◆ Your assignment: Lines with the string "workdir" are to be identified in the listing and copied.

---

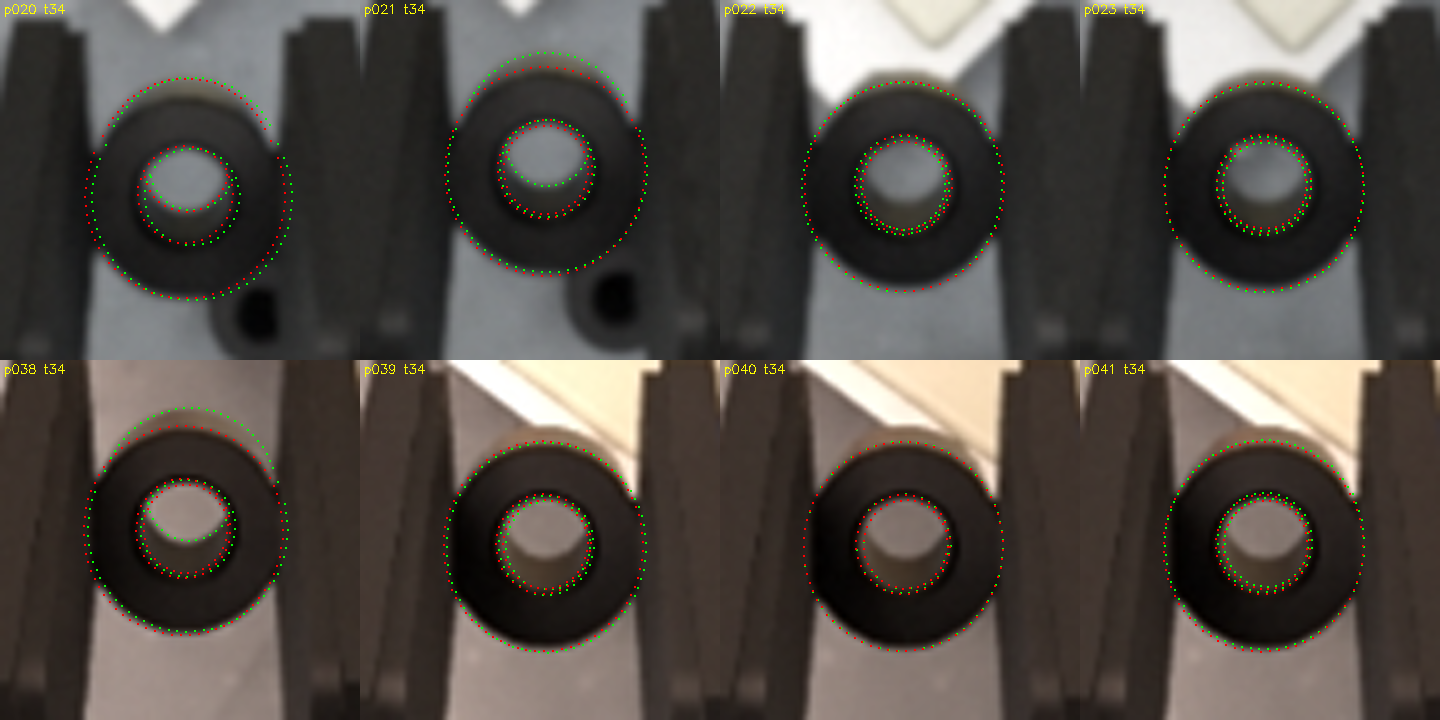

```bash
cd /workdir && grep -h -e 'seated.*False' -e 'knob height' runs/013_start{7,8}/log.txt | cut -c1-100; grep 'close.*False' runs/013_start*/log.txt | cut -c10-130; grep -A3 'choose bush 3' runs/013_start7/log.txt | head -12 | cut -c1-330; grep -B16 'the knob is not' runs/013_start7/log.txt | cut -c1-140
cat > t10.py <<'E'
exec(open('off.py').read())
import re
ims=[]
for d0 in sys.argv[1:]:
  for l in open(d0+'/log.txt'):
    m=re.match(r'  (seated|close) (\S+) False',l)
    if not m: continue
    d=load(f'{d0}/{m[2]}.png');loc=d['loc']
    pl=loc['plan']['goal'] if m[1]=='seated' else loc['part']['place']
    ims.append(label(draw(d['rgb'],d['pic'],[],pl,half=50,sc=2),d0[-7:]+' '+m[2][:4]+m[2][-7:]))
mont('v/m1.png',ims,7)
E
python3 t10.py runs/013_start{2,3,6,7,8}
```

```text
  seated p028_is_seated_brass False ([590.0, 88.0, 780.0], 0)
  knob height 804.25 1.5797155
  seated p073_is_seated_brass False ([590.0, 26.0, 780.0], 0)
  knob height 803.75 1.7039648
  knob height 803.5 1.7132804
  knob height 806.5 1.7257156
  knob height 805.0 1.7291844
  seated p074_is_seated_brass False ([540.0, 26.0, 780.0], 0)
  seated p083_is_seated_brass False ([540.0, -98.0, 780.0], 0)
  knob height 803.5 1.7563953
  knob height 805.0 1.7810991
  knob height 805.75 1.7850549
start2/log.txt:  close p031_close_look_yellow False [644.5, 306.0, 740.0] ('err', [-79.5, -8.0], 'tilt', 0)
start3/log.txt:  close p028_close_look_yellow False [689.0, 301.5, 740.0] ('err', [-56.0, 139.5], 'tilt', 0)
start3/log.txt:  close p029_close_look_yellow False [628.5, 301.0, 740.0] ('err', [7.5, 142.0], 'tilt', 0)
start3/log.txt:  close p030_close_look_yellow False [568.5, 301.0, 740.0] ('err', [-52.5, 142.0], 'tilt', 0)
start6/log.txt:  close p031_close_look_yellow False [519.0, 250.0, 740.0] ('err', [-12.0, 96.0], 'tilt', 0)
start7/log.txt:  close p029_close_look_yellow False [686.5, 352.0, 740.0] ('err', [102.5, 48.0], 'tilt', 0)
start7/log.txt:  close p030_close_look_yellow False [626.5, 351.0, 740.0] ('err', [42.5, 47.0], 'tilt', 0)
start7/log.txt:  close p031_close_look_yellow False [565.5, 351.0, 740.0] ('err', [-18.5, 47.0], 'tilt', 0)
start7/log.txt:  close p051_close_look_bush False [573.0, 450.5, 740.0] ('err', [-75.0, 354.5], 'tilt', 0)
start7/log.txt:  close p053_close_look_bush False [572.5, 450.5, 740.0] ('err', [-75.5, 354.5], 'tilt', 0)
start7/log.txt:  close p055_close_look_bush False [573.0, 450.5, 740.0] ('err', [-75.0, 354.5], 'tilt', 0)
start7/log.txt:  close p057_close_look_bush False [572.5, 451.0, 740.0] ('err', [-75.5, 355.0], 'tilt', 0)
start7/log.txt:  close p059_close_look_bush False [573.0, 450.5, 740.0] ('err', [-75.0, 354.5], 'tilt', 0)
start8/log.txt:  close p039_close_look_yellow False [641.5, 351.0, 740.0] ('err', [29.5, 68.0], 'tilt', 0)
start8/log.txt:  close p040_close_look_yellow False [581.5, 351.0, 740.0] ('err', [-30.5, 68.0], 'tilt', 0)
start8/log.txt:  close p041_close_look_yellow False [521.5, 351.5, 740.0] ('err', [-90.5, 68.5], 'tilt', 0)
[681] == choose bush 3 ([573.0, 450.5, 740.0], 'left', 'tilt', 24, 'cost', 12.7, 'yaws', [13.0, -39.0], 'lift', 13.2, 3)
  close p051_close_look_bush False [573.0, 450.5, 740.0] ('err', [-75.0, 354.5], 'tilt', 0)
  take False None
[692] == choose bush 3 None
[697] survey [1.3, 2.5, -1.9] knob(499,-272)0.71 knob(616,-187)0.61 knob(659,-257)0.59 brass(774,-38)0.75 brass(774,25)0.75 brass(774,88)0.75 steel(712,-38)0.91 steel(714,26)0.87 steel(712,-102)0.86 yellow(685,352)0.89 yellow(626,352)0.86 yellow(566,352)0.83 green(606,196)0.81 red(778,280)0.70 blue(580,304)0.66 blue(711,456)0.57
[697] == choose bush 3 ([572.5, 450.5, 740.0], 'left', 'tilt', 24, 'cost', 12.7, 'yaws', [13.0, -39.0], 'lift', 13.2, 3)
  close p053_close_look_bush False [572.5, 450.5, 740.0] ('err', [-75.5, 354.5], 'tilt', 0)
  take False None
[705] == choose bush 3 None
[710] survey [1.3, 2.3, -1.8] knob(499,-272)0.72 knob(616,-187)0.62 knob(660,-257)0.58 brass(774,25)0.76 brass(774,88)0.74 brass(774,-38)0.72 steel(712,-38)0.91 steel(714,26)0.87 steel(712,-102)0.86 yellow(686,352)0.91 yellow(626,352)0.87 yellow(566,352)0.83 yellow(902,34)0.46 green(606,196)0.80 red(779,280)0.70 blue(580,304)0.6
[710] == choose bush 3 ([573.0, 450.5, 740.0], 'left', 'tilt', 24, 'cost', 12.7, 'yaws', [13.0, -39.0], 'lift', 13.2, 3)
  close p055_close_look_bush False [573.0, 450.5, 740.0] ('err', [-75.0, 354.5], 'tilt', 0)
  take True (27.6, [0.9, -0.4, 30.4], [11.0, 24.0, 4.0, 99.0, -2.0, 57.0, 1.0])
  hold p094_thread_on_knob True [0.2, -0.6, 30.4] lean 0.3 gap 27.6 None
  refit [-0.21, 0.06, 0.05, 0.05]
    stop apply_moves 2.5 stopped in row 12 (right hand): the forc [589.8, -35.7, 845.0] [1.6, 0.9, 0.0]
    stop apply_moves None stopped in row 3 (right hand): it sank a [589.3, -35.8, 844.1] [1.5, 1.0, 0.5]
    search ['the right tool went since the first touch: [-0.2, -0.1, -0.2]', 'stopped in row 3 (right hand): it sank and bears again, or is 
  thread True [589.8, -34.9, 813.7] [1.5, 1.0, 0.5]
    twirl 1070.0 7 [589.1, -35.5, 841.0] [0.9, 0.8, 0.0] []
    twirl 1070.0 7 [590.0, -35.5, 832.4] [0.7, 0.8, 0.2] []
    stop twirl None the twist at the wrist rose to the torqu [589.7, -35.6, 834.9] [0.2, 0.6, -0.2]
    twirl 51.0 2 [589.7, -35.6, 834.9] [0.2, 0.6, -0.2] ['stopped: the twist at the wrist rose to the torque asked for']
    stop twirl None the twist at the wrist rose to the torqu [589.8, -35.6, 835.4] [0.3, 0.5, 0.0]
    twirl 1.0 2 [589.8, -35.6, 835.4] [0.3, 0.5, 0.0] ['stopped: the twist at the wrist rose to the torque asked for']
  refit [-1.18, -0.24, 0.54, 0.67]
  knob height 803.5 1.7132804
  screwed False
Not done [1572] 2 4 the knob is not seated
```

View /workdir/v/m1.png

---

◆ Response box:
cd /workdir && grep -h -e 'seated.*False' -e 'knob height' runs/013_start{7,8}/log.txt | cut -c1-100; grep 'close.*False' runs/013_start*/log.txt | cut -c10-130; grep -A3 'choose bush 3' runs/013_start7/log.txt | head -12 | cut -c1-330; grep -B16 'the knob is not' runs/013_start7/log.txt | cut -c1-140
View /workdir/v/m1.png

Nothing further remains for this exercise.